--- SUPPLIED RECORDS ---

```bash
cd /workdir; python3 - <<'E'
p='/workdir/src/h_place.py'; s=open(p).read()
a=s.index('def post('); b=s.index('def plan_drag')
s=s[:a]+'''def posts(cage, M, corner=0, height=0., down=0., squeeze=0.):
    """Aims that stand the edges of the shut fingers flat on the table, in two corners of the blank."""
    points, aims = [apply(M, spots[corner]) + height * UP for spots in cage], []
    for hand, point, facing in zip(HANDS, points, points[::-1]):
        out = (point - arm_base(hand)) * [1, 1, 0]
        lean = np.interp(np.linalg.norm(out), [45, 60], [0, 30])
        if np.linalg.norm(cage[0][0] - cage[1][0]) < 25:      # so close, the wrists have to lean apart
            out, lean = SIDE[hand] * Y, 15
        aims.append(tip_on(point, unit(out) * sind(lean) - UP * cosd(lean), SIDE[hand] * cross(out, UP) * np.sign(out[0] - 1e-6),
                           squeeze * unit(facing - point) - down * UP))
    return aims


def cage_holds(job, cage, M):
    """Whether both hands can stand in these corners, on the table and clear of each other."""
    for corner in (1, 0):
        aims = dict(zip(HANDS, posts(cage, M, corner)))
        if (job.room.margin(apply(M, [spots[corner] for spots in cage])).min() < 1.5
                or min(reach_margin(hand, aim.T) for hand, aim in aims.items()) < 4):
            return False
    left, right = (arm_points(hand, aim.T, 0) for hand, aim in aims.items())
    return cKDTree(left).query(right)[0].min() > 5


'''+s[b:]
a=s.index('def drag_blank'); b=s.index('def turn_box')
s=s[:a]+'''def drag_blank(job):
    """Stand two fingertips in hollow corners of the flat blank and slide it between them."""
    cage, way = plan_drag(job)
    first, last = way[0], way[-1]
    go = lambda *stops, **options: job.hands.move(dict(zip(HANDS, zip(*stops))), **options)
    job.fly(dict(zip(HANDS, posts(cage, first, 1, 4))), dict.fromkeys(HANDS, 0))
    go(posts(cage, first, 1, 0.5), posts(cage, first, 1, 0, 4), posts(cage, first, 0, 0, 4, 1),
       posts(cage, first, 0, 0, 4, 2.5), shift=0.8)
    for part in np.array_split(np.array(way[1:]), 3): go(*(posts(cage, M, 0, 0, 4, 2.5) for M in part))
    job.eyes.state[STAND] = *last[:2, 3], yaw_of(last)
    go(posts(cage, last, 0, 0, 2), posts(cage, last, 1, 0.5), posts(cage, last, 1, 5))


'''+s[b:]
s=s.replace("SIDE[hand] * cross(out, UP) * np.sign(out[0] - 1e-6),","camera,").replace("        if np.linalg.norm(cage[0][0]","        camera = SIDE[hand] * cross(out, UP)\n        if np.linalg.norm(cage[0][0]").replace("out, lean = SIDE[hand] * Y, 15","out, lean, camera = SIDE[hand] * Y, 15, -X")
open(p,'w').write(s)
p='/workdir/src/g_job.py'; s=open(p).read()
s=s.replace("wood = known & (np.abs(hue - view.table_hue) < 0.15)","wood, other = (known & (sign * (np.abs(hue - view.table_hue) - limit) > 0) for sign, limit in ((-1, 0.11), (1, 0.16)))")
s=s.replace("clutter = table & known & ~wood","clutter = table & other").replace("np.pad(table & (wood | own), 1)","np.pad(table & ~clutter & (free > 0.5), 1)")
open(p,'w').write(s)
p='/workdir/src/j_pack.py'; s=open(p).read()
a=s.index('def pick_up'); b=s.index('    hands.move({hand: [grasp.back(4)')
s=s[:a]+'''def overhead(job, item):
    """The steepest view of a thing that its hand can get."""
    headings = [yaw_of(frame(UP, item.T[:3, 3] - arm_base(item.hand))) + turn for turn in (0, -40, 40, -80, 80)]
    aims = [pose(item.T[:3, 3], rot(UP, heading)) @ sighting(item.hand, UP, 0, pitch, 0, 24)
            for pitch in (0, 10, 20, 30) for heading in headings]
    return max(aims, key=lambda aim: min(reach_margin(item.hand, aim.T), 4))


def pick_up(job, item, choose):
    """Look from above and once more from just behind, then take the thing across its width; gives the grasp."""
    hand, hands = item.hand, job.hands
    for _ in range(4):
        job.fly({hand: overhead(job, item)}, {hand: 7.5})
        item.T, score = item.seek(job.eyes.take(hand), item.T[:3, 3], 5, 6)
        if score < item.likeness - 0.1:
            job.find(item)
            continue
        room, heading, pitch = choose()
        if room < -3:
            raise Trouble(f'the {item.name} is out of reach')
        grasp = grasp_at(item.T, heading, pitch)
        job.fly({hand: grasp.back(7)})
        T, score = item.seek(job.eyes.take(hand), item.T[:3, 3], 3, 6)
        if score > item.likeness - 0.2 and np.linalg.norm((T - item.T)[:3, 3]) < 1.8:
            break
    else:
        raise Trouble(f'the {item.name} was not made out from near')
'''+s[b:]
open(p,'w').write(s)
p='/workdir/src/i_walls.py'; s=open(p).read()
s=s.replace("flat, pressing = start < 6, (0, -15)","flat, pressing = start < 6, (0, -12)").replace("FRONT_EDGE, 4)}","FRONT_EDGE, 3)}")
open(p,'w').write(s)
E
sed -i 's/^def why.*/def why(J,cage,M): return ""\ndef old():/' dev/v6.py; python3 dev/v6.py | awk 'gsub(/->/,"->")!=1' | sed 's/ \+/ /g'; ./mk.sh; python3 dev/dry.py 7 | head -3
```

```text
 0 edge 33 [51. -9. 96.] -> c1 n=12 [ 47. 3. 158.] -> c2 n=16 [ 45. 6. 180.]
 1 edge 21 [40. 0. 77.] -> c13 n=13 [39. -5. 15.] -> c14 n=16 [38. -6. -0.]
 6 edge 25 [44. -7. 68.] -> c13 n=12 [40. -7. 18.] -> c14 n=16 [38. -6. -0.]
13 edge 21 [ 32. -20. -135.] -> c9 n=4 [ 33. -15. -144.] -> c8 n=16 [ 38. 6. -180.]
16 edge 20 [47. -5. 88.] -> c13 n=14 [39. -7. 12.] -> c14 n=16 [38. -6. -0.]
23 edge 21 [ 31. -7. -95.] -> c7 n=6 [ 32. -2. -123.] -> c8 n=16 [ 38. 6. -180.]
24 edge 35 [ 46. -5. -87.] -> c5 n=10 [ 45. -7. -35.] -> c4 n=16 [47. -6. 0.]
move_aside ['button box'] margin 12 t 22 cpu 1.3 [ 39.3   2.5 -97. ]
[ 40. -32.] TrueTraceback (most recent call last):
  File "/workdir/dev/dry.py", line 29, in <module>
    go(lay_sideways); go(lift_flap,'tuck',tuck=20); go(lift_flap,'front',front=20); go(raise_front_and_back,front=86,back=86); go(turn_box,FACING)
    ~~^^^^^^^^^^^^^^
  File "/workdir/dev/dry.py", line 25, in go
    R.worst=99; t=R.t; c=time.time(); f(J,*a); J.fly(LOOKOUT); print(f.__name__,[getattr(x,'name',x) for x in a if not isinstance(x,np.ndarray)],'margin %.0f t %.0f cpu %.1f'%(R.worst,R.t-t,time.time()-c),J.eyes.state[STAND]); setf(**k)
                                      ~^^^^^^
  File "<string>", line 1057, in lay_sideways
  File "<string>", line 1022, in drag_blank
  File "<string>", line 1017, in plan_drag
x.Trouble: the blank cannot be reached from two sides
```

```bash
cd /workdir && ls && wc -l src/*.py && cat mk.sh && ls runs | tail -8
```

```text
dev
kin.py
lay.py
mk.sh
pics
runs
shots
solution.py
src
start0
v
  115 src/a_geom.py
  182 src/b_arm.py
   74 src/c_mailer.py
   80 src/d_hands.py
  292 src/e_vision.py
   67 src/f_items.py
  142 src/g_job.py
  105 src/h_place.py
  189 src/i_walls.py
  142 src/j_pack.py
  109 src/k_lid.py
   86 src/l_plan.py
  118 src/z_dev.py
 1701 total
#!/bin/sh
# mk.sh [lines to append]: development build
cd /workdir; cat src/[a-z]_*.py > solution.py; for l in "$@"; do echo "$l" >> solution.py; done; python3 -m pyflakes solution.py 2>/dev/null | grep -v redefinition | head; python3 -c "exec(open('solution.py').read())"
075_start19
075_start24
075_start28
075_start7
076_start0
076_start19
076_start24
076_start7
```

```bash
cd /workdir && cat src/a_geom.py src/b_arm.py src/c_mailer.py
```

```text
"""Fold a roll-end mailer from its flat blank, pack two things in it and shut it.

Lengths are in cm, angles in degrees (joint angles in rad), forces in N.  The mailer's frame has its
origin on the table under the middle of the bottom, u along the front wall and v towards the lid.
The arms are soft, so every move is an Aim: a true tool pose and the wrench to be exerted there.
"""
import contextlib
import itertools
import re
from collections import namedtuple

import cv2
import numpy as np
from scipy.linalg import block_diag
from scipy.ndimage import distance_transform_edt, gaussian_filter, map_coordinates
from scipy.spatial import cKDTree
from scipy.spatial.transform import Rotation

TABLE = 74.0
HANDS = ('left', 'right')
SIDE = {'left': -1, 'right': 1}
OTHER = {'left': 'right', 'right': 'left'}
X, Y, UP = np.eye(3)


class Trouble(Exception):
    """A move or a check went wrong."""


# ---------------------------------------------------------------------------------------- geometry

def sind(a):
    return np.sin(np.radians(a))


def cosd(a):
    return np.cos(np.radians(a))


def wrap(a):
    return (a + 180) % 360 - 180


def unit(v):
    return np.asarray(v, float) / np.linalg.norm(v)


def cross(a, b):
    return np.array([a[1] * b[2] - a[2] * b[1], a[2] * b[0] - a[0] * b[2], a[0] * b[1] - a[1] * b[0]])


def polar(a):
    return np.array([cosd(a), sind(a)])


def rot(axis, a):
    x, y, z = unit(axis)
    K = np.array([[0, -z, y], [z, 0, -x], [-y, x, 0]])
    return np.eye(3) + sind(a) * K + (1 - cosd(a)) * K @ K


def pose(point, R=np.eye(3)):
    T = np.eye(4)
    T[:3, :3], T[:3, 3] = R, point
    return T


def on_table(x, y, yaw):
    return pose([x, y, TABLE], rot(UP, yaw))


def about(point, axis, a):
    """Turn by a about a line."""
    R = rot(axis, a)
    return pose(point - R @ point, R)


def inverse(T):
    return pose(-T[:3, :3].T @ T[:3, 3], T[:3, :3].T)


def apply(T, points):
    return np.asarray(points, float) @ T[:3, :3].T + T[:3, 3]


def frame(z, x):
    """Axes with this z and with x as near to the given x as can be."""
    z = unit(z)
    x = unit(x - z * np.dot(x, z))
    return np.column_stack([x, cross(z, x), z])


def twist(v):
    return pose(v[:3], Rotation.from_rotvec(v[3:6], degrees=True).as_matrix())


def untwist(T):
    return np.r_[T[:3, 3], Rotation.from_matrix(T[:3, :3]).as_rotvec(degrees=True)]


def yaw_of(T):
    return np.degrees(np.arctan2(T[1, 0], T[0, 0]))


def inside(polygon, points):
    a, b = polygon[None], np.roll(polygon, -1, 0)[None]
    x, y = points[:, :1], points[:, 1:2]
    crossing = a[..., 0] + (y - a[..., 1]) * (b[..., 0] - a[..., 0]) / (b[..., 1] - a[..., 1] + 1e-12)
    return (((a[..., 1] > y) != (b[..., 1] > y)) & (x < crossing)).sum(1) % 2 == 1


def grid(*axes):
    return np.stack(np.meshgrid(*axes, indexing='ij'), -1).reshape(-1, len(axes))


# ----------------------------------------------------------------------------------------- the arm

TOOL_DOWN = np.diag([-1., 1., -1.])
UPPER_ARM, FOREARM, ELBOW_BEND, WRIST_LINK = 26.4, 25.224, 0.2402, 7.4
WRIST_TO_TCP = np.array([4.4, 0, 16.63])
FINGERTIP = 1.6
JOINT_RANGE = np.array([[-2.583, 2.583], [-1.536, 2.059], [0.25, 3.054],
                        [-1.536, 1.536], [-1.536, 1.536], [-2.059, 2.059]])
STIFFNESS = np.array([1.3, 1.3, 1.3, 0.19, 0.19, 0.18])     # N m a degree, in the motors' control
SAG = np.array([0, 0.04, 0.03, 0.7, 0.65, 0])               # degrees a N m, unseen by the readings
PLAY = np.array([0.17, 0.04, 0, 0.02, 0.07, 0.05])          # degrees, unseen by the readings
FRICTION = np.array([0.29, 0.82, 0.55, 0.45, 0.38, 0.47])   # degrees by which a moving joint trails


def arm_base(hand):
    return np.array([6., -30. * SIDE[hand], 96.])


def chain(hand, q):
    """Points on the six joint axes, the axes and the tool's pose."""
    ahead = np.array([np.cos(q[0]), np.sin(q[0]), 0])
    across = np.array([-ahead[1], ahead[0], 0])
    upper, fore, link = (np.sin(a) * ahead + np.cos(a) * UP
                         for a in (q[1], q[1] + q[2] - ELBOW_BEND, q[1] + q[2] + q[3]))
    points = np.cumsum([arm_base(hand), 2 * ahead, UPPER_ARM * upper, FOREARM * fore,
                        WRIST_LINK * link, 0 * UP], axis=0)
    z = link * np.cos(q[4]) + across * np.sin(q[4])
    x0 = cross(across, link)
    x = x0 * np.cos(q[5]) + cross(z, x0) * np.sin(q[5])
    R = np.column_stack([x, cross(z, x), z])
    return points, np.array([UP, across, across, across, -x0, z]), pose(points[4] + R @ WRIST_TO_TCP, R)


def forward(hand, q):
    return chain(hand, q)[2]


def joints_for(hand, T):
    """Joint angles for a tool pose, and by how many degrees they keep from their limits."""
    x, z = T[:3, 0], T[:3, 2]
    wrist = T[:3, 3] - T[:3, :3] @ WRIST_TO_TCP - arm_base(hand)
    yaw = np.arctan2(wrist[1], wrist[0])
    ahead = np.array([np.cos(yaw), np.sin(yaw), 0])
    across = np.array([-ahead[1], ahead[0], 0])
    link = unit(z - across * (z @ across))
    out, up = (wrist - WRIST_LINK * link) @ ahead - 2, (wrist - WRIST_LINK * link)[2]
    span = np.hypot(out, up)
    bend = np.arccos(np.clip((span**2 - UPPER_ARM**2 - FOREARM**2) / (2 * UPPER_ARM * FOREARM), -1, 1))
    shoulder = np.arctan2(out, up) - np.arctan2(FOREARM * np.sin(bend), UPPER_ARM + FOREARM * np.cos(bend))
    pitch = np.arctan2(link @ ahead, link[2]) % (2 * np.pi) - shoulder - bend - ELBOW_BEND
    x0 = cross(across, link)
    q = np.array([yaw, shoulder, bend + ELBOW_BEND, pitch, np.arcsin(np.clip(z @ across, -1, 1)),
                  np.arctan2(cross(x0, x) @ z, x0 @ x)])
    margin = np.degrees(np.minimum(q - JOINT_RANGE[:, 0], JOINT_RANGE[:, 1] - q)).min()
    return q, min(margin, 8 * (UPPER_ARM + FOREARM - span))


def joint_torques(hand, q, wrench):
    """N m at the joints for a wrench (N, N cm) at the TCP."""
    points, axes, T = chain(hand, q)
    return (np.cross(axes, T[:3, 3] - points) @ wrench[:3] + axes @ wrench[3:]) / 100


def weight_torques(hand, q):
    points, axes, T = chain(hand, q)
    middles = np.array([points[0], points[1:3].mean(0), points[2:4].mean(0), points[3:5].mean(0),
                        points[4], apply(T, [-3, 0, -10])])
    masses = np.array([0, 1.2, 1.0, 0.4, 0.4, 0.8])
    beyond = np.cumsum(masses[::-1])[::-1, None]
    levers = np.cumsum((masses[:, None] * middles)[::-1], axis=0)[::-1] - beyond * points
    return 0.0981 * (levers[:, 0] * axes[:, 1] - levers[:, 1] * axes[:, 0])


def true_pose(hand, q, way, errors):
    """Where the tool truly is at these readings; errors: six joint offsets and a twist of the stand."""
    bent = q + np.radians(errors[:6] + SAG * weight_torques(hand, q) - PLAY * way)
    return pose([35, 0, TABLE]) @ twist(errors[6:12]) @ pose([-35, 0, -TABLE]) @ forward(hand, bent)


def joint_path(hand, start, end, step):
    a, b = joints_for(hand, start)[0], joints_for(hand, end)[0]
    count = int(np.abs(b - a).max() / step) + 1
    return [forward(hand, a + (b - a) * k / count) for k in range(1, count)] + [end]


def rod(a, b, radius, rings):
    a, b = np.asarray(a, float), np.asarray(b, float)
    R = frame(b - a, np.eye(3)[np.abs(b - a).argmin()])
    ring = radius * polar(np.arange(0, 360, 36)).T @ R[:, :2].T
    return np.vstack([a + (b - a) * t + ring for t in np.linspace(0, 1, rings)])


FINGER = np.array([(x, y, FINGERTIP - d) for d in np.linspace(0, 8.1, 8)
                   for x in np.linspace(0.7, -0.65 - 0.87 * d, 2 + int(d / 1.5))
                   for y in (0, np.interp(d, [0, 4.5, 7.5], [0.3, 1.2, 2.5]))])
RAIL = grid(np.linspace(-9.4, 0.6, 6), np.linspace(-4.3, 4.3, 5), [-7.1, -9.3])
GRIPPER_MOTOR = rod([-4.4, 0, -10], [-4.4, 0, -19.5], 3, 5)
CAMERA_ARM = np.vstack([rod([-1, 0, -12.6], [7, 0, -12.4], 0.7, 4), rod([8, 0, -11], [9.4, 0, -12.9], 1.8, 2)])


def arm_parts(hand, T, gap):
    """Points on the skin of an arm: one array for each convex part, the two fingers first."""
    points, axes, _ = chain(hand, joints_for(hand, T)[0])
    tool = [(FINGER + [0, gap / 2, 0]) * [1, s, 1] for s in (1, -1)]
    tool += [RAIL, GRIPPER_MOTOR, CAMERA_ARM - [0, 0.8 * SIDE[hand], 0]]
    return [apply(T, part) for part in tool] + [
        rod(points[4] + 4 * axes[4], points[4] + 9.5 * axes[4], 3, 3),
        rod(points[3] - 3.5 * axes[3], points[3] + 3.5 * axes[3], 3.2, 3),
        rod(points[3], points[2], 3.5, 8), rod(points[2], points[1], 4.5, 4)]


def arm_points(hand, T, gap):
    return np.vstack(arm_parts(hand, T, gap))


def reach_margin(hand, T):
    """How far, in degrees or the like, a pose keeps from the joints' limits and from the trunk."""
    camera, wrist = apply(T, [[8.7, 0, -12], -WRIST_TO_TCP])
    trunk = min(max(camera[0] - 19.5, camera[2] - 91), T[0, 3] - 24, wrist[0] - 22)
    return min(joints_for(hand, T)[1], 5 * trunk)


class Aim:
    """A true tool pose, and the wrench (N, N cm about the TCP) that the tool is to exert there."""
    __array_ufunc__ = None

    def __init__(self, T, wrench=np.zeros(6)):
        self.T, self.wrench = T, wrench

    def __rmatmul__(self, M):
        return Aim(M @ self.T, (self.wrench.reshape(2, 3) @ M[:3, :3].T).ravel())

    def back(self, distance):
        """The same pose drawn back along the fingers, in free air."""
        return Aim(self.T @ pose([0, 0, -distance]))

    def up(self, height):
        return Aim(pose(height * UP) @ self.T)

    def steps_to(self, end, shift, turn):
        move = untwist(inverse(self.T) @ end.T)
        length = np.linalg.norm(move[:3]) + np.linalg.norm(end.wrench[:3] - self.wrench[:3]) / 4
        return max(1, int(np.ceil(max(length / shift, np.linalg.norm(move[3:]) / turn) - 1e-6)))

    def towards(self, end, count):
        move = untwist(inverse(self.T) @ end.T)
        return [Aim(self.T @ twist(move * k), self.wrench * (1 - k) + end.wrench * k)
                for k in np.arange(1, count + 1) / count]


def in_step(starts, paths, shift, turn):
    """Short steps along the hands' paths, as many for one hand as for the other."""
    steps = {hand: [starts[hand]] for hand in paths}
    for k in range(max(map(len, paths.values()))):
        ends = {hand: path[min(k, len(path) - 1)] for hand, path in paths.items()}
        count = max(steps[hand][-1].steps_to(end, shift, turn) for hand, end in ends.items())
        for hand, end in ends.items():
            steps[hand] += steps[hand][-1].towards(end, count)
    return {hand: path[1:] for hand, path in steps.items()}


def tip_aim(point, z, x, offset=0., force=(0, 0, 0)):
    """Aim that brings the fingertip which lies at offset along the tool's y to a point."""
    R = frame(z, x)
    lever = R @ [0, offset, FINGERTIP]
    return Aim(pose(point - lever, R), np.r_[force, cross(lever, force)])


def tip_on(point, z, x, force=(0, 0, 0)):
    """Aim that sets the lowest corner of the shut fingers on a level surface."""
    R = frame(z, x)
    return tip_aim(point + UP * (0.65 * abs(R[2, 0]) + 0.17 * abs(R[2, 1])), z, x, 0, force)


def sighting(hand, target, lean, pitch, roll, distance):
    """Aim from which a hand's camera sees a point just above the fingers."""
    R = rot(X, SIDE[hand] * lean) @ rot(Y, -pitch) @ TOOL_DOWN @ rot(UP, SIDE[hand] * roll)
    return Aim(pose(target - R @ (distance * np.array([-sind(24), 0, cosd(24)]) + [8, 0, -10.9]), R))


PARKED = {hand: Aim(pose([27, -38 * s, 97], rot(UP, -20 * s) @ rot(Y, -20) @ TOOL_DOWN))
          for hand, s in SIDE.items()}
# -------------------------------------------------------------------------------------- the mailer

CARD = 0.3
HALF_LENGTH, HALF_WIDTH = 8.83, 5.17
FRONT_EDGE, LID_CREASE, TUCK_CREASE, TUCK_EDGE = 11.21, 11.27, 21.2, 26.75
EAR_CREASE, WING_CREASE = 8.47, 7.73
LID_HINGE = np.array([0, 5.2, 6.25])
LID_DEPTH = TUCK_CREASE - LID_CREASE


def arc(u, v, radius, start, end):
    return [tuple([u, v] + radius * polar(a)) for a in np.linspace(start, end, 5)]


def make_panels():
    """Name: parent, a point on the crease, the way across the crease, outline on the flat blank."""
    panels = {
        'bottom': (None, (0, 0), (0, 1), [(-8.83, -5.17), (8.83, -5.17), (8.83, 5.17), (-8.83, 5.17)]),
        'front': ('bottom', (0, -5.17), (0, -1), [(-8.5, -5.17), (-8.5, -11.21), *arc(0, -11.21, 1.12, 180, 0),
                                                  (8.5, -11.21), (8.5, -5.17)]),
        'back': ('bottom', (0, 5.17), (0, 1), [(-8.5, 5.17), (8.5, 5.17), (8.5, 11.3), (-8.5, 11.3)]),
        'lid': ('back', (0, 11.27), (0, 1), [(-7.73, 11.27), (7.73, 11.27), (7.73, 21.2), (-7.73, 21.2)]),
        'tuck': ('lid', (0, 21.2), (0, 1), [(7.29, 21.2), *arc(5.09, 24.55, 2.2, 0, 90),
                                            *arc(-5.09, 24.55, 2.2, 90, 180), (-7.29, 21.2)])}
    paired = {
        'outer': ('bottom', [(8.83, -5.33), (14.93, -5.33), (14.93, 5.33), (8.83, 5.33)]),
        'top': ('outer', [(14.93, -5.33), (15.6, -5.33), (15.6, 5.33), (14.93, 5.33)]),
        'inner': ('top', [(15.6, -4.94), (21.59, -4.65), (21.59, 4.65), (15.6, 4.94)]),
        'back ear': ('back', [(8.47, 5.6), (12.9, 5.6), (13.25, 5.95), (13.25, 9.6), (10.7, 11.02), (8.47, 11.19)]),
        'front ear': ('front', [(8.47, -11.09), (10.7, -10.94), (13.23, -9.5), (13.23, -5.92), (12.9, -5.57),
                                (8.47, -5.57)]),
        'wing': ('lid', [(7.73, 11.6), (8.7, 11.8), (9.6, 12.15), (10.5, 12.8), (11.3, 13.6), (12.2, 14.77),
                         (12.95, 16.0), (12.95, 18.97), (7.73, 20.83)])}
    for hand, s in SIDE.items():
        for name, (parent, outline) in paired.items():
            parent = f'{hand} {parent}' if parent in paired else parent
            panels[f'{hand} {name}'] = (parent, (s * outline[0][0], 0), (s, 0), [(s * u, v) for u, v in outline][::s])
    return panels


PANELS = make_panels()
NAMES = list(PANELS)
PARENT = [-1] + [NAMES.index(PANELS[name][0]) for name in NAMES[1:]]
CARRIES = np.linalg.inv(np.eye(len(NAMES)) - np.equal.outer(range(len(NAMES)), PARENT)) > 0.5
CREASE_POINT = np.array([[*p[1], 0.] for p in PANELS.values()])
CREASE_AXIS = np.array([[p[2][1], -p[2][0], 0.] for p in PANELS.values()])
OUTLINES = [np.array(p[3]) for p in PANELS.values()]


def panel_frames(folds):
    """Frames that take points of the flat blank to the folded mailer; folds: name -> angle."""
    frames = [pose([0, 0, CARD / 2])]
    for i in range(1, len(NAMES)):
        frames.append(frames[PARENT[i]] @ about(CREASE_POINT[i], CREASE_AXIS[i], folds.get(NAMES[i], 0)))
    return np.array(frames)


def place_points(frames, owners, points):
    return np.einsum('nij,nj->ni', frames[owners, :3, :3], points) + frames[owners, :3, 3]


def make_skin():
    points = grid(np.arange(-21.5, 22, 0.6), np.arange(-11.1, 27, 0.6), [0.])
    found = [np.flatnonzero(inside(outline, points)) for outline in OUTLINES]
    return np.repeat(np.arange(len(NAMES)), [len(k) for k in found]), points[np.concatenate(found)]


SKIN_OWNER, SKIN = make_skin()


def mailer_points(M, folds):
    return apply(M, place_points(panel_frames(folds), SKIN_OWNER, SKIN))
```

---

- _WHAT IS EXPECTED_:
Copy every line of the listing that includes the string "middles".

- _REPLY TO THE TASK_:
    middles = np.array([points[0], points[1:3].mean(0), points[2:4].mean(0), points[3:5].mean(0),
    levers = np.cumsum((masses[:, None] * middles)[::-1], axis=0)[::-1] - beyond * points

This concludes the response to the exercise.